J'ai eu le malheur de perdre toutes mes rentes sur l'hôtel de ville, faute d'une formalité. Comme je fais maintenant tous mes efforts pour les recouvrer, je crois qu'il ne serait pas prudent de faire connaître à la cour de France que je pense et que j'écris comme un libre Anglais. Je désire ardemment vous revoir ainsi que mes amis; mais j'aimerais mieux que ce fût en Angleterre plutôt qu'en France. Vous qui êtes un parfait Breton, vous devriez passer le canal et venir nous trouver. Je vous assure de nouveau qu'un homme de votre trempe ne se déplairait pas dans un pays où chacun n'obéit qu'aux lois et à ses propres fantaisies. La raison est libre ici et n'y connaît point de contrainte; les hypocondriaques y sont surtout bien venus. Aucune manière de vivre n'y paraît étrange. On y voit des hommes qui font six milles par jour pour leur santé, se nourrissent de racines, ne mangent jamais de viande, portent en hiver un habit plus léger que le costume de vos dames dans les jours les plus chauds. Tout cela est ici regardé comme une singularité, mais n'est taxé de folie par personne.

AU MÊME.

Londres, 10 mars 1729.

N'écrivez plus à votre ami errant, parce qu'au premier moment vous le verrez paraître.
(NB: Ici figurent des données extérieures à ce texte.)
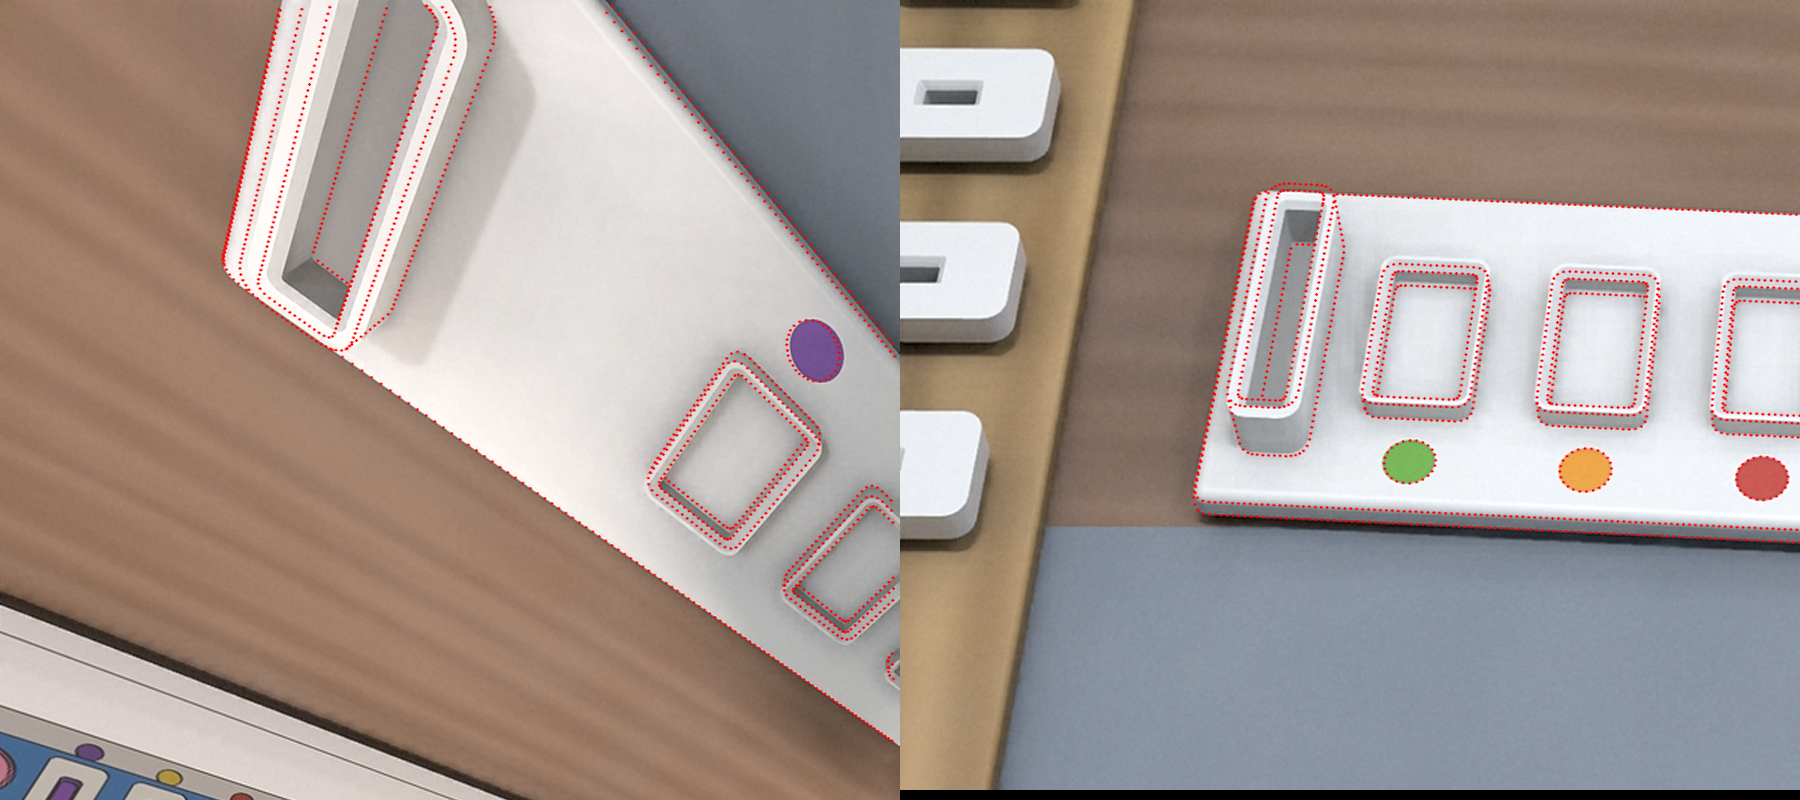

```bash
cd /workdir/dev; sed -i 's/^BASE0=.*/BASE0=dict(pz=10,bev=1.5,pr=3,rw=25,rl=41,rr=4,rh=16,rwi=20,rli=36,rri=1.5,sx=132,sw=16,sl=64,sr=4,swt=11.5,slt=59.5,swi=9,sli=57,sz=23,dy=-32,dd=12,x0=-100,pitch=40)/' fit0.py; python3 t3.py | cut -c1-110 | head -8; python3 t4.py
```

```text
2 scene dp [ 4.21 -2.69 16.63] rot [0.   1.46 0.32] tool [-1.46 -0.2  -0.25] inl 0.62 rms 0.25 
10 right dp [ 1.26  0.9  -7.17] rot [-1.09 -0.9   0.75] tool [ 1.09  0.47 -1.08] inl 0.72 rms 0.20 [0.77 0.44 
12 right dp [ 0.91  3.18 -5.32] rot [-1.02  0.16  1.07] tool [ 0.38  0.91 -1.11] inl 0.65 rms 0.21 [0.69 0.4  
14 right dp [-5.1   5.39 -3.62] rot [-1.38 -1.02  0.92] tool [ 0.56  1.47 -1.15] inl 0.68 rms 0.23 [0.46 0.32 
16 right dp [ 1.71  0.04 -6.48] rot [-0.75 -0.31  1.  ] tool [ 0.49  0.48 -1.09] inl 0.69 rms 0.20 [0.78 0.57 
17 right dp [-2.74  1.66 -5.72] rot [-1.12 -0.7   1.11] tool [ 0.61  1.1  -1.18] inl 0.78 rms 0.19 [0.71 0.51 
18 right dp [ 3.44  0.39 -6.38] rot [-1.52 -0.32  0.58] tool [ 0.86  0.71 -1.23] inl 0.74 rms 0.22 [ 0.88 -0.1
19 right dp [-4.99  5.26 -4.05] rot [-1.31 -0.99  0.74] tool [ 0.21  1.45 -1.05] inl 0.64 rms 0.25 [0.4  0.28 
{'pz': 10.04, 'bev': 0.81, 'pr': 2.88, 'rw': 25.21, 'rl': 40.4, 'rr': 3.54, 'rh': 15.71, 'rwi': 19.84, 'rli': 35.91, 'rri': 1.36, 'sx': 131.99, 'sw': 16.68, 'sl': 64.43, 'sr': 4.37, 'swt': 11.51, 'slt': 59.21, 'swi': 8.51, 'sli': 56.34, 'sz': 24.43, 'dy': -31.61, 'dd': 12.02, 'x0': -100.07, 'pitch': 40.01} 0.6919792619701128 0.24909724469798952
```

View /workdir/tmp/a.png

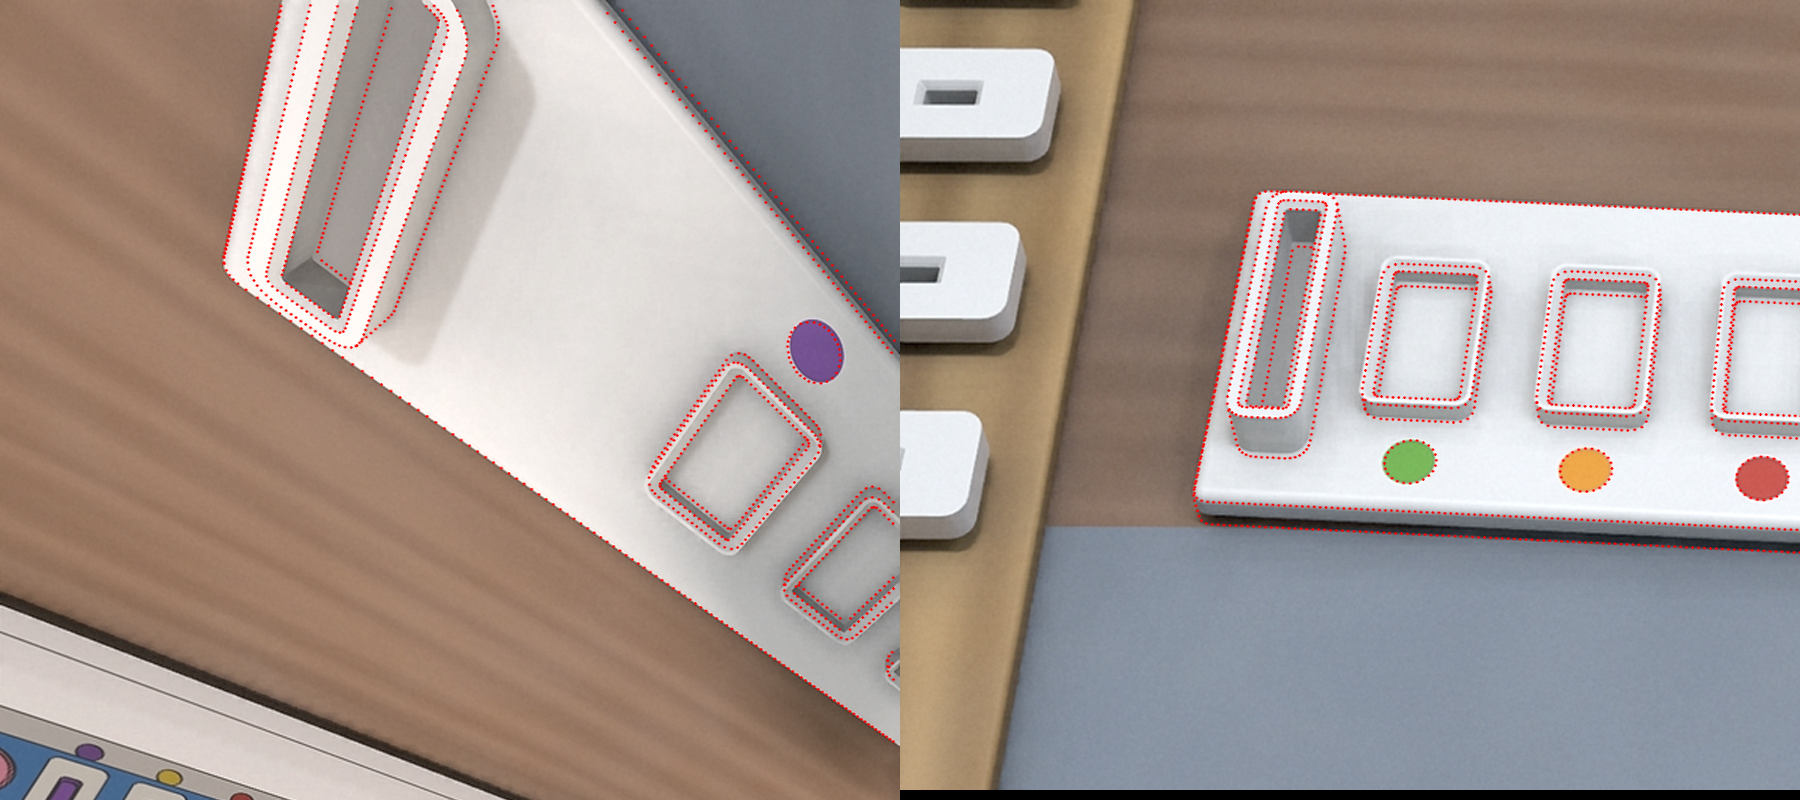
Avant que je puisse me cacher à Paris, je m'arrêterai quelques jours dans un des villages voisins de la capitale: il est vraisemblable que je m'arrêterai à Saint-Germain, et je compte y arriver avant le 15. C'est pourquoi, si vous m'aimez, préparez-vous à venir m'y trouver au premier appel. Vous pouvez emprunter une voiture de _Nocé ex Timonis familia oriundo_, et vous pourrez demeurer avec votre ancien ami trois ou quatre jours. Nous jouirons des premiers jours du printemps, et nous resserrerons les liens sacrés de l'amitié. Adieu, portez-vous bien. Attendez-moi et aimez-moi.

AU MÊME.

Saint-Germain, 25 mars 1729.

Si vous pouvez oublier quelque jour votre palais doré, vos fêtes et _fumum et opes, strepitumque Romæ_, venez ici, vous trouverez une chère simple et frugale, un mauvais lit, une pauvre chambre, mais il y a un ami qui vous attend.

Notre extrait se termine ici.